Integrated into the research group
Apprentices also have to prepare a detailed schedule for their IPA. “Testing the generator and documenting the work took longer than planned,” Bozzini recounts. This was mainly because he had written his work – as is common in research – in English and using LaTeX, a software program. That’s not the only thing that makes Bozzini’s work unusual: “This final project goes well beyond the basic skills of an electronics engineer,” Acremann says. In January, Bozzini even managed to publish a scientific paper on the test signal generator in the Journal of Instrumentation – not an everyday achievement for an apprentice.
As an apprentice, Bozzini was fully integrated into the research group. “I was able to contribute to the group’s output with my paper,” he says. The close collaboration between researchers and apprentices is a hallmark of vocational training at ETH Zurich. The aspiring electronics engineers spend the first two years of their education in the electronics training lab, where they learn the basics of circuit technology, manufacturing and measuring technology, and programming. For the next two years, they do an apprenticeship within ETH – in a research lab, for example. “Especially in experimental physics, it’s important that we have experts who can solve technical problems and implement things effectively,” Acremann explains.

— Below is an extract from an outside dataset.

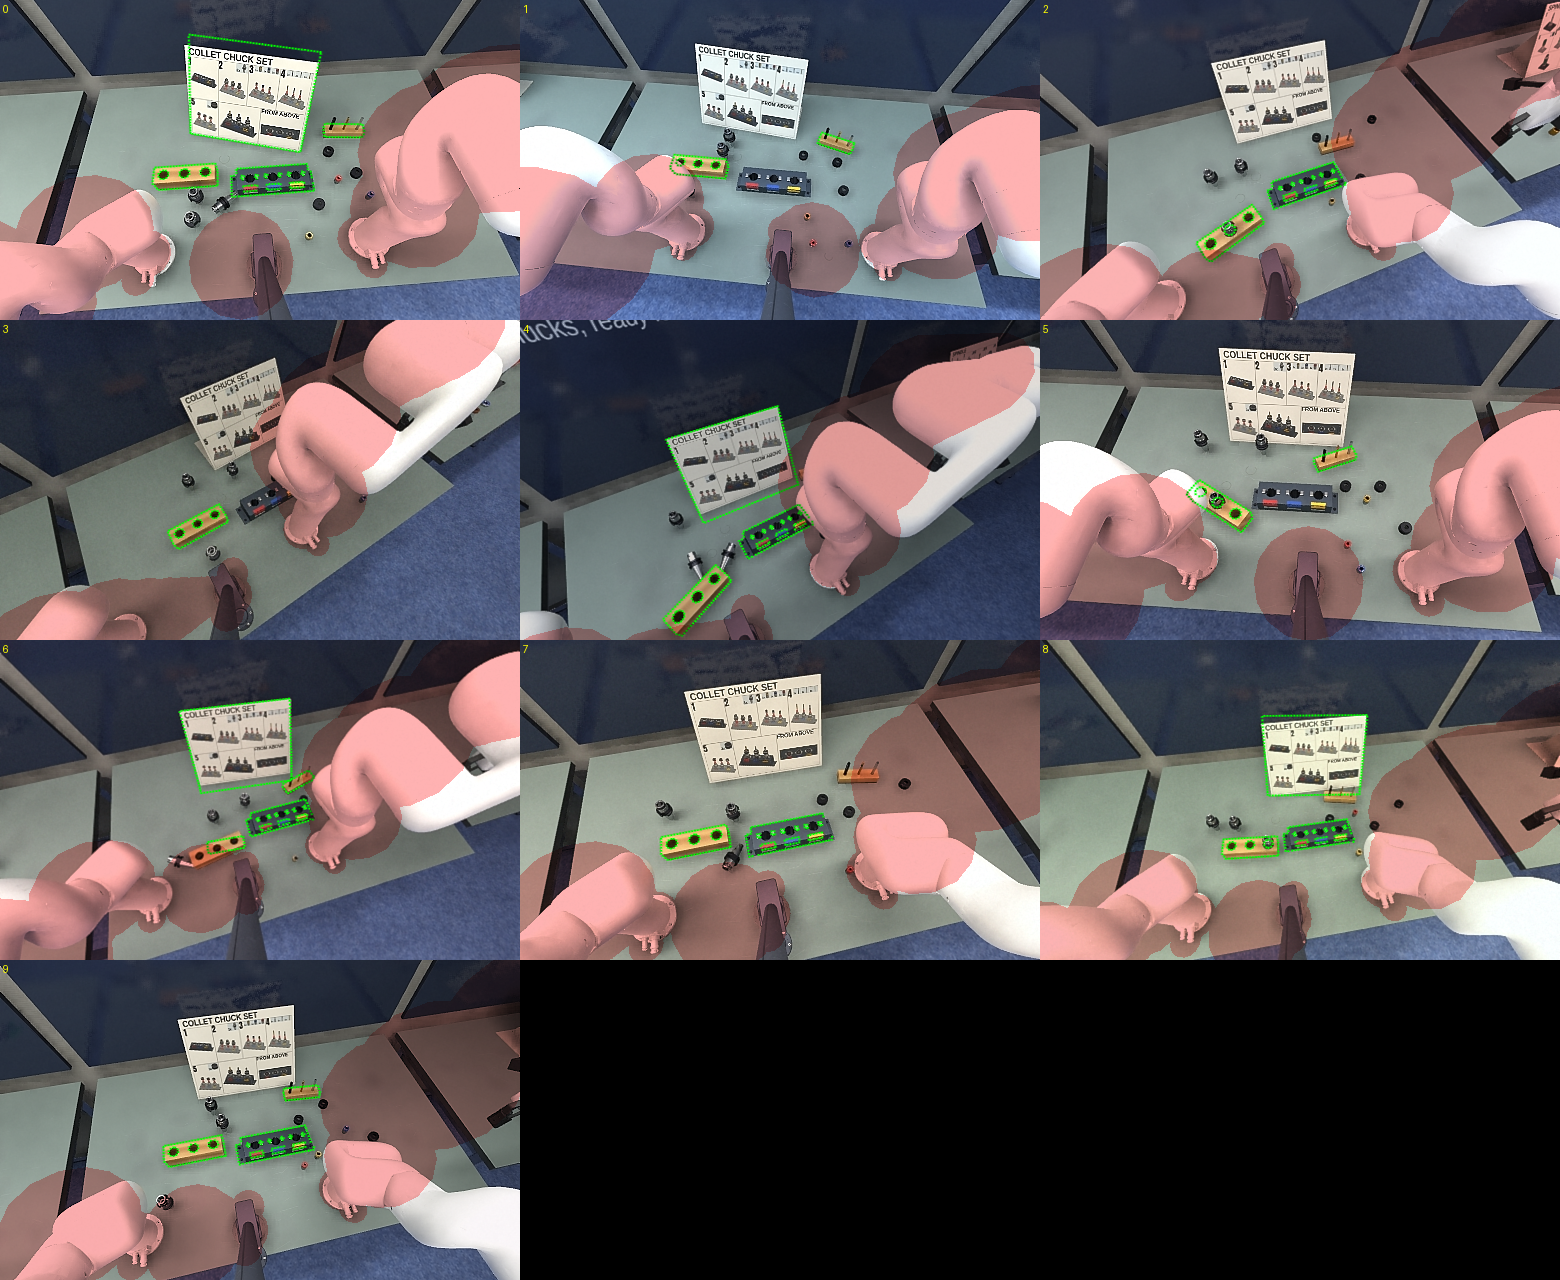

Although Bozzini thinks it’s cool that his thesis made an important contribution to basic research, he remains modest: “That’s my job – it’s what I get paid for,” he says. He doesn’t yet know whether he would one day like to work in research himself. He’s currently completing a one-year full-time vocational diploma. He has fond memories of his successful apprenticeship at ETH Zurich: after his IPA, he got to travel with Acremann to Hamburg, where the microscope is currently being set up. “That was an exciting experience for me. That’s when I saw that my work can actually contribute to basic research,” he says happily.